China Takes Steps to Curb Human-To-Human Transmitted Virus

  • A woman wearing a mask walks along a street in Beijing, China, Jan. 21, 2020.

    A woman wearing a mask walks along a street in Beijing, China, Jan. 21, 2020. | Photo: Reuters

Published 21 January 2020

President Xi ordered to place people's safety and health as the country's top priority.

China's President Xi Jinping ordered health authorities at all levels to increase their efforts to curb the spread of the new coronavirus (2019-nCoV), which has caused 217 confirmed cases of pneumonia and has left 6 people dead so far.


China Reports 136 New Cases of 'Sars-Type' Virus

"Party committees and governments at all levels should place people's safety and health as their top priority and take effective measures to stop the spread of the virus," President Xi said, as reported by China News.

Prevention and control prevention measures are particularly important at this time because the Chinese begin to prepare for the Spring Festival vacations.

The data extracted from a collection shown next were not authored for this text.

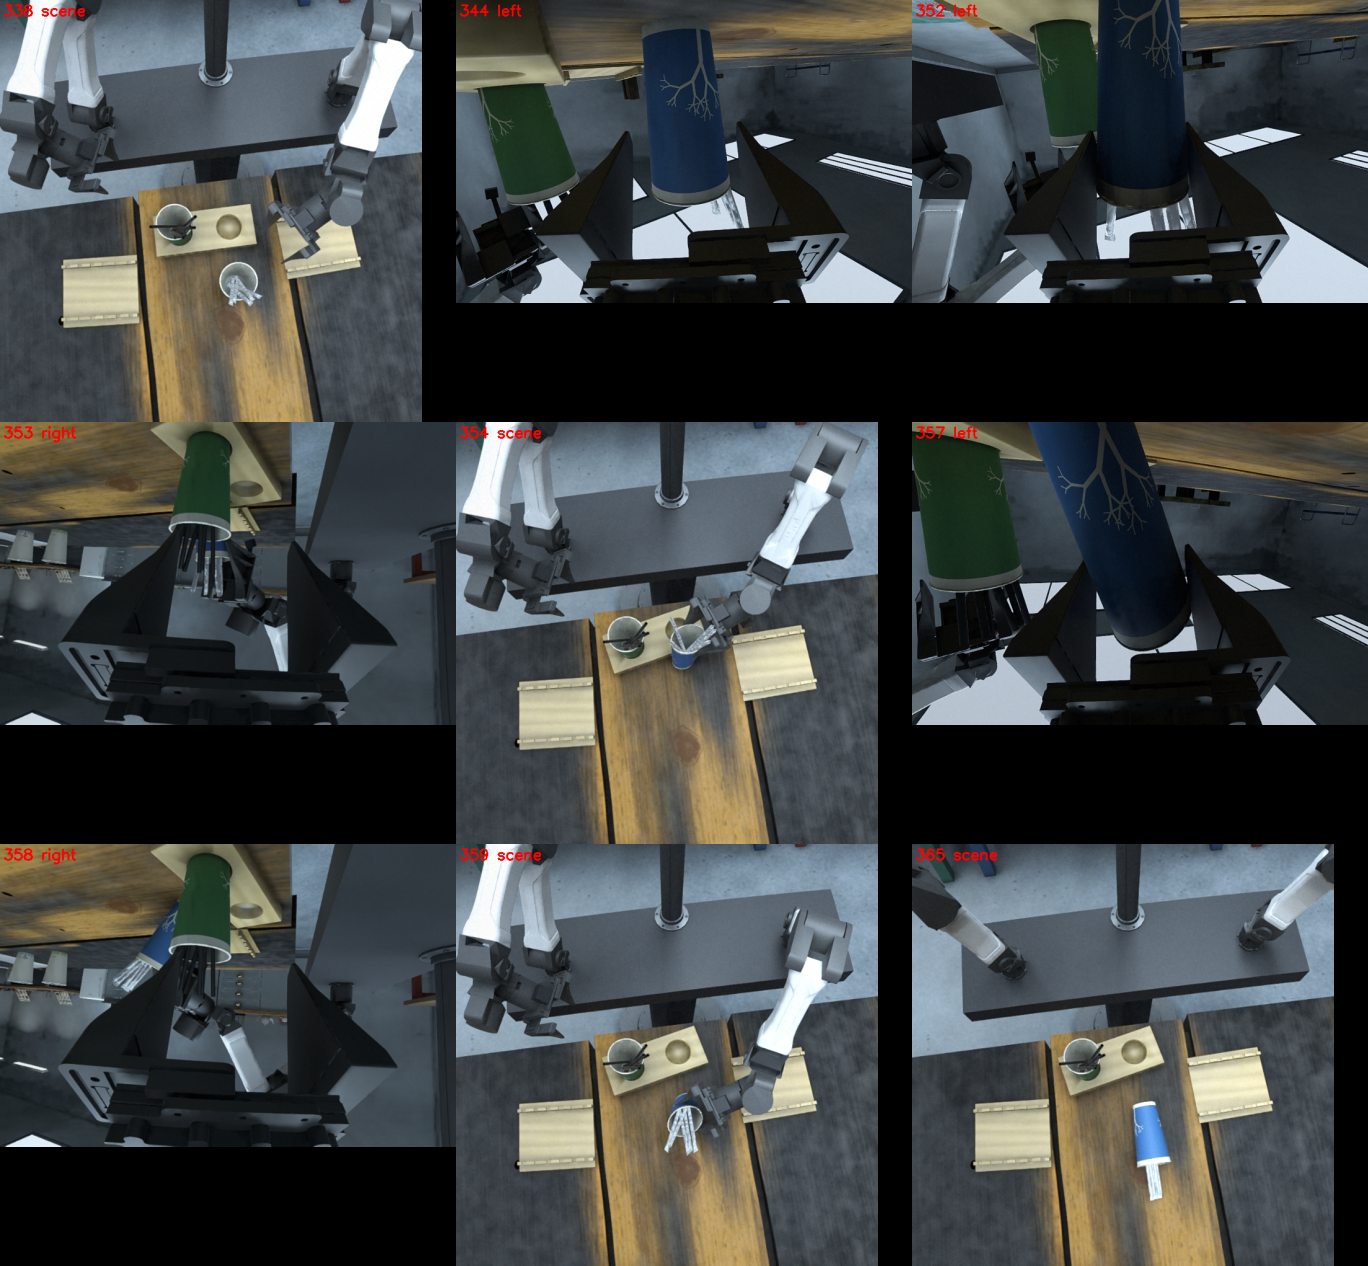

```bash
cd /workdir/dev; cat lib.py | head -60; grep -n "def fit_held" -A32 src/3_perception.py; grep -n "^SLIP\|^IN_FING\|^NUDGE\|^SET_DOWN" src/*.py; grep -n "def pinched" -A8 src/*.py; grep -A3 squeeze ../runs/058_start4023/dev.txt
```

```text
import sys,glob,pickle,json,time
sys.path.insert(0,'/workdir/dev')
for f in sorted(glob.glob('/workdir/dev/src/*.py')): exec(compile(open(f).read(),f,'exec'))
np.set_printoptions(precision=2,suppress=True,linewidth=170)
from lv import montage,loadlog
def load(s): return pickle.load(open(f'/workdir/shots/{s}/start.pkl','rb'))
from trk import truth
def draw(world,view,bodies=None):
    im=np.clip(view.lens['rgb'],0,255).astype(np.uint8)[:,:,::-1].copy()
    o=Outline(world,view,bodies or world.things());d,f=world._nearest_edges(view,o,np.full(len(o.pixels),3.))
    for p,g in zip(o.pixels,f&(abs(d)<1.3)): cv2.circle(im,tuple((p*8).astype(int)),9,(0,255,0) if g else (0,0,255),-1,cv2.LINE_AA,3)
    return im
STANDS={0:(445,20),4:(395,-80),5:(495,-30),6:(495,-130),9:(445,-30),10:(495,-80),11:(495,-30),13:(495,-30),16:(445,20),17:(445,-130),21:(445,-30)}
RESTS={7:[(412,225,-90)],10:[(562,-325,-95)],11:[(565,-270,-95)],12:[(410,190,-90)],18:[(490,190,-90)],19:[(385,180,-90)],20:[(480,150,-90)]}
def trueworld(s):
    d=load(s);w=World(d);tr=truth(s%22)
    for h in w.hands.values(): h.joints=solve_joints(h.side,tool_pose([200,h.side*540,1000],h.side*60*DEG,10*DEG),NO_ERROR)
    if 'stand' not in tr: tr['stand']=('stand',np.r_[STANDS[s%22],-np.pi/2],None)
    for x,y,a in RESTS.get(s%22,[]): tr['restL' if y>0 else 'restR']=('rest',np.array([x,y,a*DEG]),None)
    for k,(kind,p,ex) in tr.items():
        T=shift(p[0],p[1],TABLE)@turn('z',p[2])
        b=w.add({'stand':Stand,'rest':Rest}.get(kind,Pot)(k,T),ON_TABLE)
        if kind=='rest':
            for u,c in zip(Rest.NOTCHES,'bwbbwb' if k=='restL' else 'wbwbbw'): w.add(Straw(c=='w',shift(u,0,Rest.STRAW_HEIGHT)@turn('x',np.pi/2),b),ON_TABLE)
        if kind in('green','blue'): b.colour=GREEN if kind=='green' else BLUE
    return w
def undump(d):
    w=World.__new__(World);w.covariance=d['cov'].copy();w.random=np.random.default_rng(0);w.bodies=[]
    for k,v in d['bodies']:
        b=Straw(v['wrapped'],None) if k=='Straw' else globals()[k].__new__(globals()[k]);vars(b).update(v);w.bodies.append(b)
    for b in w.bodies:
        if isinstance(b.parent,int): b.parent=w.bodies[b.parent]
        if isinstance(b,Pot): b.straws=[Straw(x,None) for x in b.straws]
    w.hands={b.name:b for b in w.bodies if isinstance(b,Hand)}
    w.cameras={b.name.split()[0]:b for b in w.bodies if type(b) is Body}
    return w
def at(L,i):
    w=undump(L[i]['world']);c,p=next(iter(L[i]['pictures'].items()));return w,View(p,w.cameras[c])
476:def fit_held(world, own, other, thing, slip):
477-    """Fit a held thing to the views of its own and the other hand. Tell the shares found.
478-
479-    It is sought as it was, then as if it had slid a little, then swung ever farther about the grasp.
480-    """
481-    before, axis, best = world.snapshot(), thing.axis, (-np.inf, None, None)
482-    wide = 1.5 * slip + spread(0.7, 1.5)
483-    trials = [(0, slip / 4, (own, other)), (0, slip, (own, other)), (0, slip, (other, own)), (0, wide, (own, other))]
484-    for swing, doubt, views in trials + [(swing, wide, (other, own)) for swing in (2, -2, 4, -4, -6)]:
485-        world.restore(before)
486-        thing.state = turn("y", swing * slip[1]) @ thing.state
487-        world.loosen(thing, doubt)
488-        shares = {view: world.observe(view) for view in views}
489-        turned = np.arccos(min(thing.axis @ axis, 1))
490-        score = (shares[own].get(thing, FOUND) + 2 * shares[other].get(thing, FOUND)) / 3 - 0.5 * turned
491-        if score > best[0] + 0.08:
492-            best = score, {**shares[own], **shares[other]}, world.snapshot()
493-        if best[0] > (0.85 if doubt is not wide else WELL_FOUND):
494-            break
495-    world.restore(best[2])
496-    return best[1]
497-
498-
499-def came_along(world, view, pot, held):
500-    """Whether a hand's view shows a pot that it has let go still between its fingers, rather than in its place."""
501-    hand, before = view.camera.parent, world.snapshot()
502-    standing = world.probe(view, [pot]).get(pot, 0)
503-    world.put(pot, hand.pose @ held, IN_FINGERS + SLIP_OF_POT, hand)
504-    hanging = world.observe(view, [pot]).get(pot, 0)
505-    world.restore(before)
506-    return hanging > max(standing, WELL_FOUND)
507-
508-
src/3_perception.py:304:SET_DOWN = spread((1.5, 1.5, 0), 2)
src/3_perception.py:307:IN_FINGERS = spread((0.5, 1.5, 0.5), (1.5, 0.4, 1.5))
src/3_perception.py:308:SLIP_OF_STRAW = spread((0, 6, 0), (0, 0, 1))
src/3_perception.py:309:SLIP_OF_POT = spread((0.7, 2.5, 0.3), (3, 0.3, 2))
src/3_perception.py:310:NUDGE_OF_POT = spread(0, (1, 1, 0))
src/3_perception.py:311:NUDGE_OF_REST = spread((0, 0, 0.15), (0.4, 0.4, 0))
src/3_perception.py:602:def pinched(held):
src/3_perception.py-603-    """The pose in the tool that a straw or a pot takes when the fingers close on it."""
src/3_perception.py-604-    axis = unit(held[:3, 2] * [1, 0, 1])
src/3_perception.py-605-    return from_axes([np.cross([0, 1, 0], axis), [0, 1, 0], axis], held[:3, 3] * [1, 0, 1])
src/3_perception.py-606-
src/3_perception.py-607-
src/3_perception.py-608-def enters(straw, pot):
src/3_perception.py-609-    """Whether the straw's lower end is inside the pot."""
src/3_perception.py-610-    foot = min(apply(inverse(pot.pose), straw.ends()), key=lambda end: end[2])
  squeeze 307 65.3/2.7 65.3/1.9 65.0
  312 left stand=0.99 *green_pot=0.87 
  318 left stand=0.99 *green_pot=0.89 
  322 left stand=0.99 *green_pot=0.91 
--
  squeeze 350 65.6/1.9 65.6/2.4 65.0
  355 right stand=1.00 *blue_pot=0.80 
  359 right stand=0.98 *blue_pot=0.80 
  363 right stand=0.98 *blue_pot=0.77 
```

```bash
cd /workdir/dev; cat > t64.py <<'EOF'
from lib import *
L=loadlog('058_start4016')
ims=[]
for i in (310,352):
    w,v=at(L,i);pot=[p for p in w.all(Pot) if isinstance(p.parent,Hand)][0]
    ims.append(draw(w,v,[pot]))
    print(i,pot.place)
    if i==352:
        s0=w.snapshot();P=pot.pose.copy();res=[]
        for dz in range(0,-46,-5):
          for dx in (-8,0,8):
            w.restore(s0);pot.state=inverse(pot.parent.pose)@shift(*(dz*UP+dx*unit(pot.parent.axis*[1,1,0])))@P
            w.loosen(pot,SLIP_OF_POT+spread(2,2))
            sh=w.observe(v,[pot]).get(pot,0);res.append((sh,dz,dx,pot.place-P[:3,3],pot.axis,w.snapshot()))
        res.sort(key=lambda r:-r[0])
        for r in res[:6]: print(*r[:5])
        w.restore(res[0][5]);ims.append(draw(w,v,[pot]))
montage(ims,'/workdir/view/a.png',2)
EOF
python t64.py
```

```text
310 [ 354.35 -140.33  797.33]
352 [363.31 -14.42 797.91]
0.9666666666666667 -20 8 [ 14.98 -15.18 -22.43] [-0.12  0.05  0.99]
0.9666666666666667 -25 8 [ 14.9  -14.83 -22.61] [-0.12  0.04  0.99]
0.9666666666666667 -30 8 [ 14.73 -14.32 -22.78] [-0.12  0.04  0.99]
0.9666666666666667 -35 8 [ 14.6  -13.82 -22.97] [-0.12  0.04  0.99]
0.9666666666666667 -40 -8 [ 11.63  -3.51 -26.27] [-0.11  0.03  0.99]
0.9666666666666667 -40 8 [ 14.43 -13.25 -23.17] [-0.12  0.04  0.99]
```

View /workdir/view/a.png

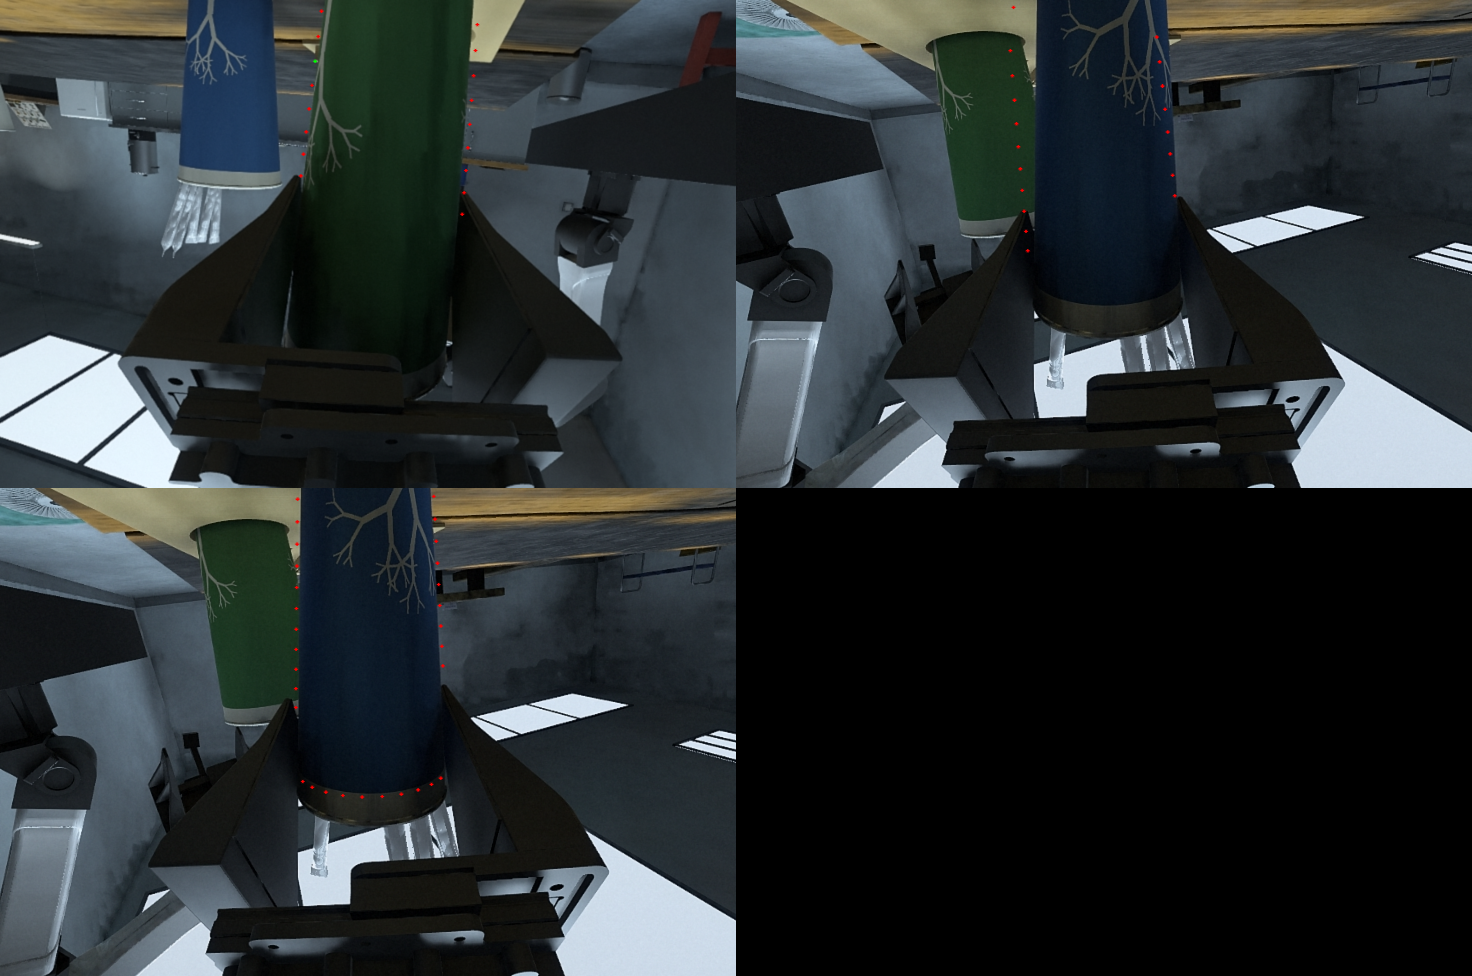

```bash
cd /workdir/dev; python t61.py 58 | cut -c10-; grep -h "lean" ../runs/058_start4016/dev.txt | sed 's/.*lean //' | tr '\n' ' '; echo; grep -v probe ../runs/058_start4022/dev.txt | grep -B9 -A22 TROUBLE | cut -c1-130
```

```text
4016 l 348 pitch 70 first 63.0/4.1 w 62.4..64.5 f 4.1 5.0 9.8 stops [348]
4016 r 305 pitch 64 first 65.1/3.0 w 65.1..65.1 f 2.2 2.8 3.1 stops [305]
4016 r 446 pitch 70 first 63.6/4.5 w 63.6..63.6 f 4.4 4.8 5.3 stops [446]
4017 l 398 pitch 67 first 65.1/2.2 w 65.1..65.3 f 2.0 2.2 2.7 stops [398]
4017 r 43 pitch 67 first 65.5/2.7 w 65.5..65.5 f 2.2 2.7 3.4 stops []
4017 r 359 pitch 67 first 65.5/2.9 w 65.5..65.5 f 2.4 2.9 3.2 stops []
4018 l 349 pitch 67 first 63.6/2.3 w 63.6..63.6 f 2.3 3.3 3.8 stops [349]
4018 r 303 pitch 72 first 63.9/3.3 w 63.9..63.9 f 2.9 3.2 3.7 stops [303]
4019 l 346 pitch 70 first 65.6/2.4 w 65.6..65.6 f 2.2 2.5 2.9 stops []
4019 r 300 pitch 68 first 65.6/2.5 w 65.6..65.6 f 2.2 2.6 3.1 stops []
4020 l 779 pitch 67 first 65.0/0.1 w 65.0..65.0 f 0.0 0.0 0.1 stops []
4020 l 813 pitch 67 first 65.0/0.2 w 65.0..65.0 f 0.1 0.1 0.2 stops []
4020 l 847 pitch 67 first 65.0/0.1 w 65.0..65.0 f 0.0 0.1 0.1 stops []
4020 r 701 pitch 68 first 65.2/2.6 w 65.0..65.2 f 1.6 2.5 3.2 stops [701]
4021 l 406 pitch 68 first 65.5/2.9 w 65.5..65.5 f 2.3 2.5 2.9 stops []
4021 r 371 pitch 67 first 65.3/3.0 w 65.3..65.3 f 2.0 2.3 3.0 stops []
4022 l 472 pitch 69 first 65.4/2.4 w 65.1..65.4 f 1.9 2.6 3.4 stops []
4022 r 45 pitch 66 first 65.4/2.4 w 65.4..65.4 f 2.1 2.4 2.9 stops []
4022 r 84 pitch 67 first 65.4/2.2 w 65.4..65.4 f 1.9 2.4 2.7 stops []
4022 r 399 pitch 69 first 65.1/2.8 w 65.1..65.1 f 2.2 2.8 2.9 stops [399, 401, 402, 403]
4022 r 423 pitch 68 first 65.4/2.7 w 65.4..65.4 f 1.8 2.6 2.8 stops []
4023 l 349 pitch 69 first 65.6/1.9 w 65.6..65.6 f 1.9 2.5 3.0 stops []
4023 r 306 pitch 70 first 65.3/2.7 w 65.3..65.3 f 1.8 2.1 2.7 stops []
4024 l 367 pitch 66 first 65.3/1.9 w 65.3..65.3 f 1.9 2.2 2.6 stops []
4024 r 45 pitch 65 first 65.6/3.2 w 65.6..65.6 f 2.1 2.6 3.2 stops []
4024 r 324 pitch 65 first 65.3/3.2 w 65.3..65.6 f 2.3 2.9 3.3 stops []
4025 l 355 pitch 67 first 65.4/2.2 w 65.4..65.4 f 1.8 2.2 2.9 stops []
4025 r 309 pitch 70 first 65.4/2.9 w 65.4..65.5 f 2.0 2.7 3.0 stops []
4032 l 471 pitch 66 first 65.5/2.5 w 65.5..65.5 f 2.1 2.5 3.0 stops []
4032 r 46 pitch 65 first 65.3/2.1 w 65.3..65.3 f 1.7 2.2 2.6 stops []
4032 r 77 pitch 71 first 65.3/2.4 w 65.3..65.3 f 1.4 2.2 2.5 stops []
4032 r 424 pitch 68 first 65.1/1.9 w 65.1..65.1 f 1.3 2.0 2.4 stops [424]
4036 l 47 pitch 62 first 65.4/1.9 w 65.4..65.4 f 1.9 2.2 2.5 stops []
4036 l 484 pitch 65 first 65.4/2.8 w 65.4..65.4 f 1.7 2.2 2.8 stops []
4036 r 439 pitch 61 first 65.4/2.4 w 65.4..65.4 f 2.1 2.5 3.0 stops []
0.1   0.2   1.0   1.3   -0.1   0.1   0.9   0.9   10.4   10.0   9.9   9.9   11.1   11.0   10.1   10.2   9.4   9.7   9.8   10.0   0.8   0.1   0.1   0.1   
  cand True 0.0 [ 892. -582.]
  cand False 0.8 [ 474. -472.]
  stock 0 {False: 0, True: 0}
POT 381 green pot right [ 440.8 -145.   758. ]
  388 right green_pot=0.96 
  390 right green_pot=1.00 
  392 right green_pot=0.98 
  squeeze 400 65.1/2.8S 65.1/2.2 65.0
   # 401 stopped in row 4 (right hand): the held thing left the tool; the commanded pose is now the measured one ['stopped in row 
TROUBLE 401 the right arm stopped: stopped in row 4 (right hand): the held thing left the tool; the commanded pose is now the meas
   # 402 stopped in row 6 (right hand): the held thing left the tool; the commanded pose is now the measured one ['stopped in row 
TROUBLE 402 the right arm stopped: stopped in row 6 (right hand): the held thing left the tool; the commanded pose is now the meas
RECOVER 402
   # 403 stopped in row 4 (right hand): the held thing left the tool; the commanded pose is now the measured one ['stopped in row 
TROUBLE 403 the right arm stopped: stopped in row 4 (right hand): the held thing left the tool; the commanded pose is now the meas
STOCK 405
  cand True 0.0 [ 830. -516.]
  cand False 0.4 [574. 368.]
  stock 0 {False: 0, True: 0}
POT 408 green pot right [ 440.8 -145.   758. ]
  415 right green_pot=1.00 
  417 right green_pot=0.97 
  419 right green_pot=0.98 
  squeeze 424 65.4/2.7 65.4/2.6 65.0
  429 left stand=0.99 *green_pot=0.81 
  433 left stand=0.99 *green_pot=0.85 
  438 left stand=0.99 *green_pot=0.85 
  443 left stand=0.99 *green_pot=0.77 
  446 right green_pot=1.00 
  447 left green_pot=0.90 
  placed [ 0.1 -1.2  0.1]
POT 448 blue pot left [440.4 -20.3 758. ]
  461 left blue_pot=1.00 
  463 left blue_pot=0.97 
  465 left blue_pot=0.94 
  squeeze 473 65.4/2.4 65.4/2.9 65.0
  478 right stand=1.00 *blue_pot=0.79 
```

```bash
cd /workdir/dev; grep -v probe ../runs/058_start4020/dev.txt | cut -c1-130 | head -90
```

This will involve the displacement of millions between the different regions of the country, which will increase the risk of contagion and spread of the epidemic.

On Monday, China’s National Health Commission confirmed that the new virus causing pneumonia has been passed from person-to-person and infected some medical staff.

Zhong Nanshan, a respiratory expert who is leading the health commission team investigating the outbreak, confirmed that two cases of infection in China’s Guangdong Province as due to human-to-human transmission.

The outbreak, which began in the central city of Wuhan, also sent shivers through financial markets as investors recalled the fallout from the Severe Acute Respiratory Syndrome (SARS) outbreak, which between 2002 and 2003 killed 650 people in mainland China and Hong Kong.

"Taiwan detects its first patient with new pneumonia coming from central China."

Prime Minister Li Keqiang also instructed subnational governments to achieve better communication and coordination with the World Health Organization (WHO) and with the health authorities of Hong Kong, Macao, and Taiwan.

Outside of China, cases of 2019-nCOV pneumonia have been confirmed in Japan (1), Thailand (2), and Korea (1).

On Tuesday morning, Taiwan confirmed its first pneumonia case, a woman who was recently in the Chinese city of Wuhan. Currently, she has been placed under quarantine.

The WHO called a meeting for Wednesday to consider declaring a global health emergency.